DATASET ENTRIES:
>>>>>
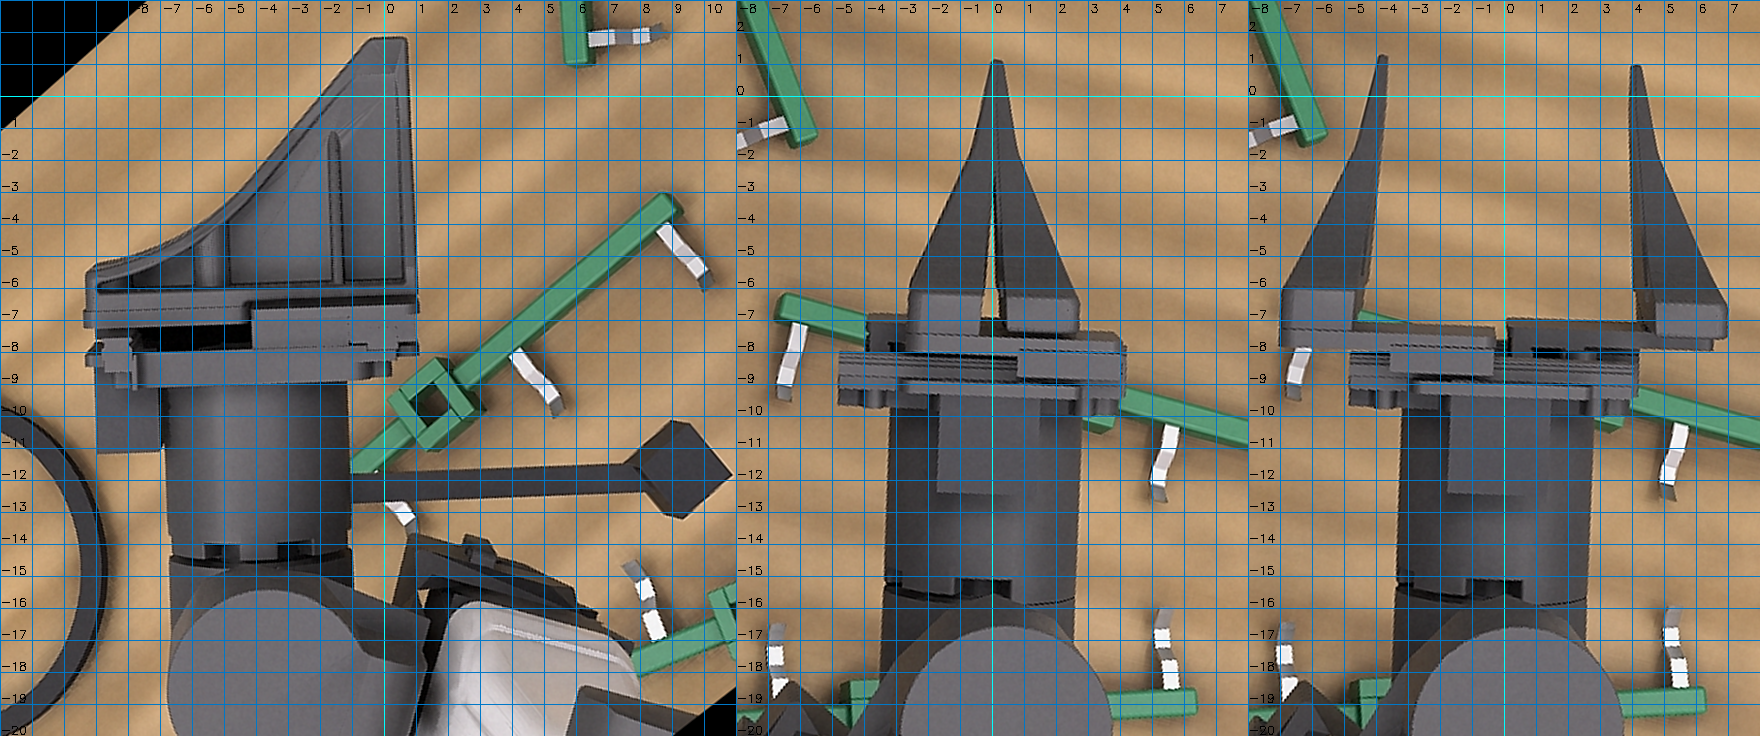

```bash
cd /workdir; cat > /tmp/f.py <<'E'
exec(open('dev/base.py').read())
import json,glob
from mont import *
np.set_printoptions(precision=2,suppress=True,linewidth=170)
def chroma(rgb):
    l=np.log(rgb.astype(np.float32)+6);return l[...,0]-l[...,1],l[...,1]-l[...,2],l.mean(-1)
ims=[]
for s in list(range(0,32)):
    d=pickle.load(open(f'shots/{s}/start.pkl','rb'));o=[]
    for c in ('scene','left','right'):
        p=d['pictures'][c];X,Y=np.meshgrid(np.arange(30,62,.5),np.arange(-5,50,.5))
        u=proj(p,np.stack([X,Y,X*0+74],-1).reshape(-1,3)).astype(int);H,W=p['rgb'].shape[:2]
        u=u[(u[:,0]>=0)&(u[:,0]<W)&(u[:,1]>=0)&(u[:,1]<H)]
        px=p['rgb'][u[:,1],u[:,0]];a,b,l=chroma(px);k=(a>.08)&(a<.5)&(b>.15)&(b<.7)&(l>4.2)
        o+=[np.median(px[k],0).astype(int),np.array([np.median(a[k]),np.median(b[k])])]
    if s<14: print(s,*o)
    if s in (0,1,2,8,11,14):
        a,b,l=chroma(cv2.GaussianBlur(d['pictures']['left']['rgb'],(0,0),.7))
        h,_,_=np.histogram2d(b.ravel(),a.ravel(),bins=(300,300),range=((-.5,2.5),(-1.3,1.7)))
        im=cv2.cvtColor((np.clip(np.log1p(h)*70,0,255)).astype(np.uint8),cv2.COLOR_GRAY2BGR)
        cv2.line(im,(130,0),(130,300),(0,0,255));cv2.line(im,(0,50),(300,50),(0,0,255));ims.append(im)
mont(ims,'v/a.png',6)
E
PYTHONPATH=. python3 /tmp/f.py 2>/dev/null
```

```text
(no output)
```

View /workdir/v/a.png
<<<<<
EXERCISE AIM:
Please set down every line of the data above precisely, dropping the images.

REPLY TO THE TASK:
```bash
cd /workdir; cat > /tmp/f.py <<'E'
exec(open('dev/base.py').read())
import json,glob
from mont import *
np.set_printoptions(precision=2,suppress=True,linewidth=170)
def chroma(rgb):
    l=np.log(rgb.astype(np.float32)+6);return l[...,0]-l[...,1],l[...,1]-l[...,2],l.mean(-1)
ims=[]
for s in list(range(0,32)):
    d=pickle.load(open(f'shots/{s}/start.pkl','rb'));o=[]
    for c in ('scene','left','right'):
        p=d['pictures'][c];X,Y=np.meshgrid(np.arange(30,62,.5),np.arange(-5,50,.5))
        u=proj(p,np.stack([X,Y,X*0+74],-1).reshape(-1,3)).astype(int);H,W=p['rgb'].shape[:2]
        u=u[(u[:,0]>=0)&(u[:,0]<W)&(u[:,1]>=0)&(u[:,1]<H)]
        px=p['rgb'][u[:,1],u[:,0]];a,b,l=chroma(px);k=(a>.08)&(a<.5)&(b>.15)&(b<.7)&(l>4.2)
        o+=[np.median(px[k],0).astype(int),np.array([np.median(a[k]),np.median(b[k])])]
    if s<14: print(s,*o)
    if s in (0,1,2,8,11,14):
        a,b,l=chroma(cv2.GaussianBlur(d['pictures']['left']['rgb'],(0,0),.7))
        h,_,_=np.histogram2d(b.ravel(),a.ravel(),bins=(300,300),range=((-.5,2.5),(-1.3,1.7)))
        im=cv2.cvtColor((np.clip(np.log1p(h)*70,0,255)).astype(np.uint8),cv2.COLOR_GRAY2BGR)
        cv2.line(im,(130,0),(130,300),(0,0,255));cv2.line(im,(0,50),(300,50),(0,0,255));ims.append(im)
mont(ims,'v/a.png',6)
E
PYTHONPATH=. python3 /tmp/f.py 2>/dev/null
```

```text
(no output)
```

View /workdir/v/a.png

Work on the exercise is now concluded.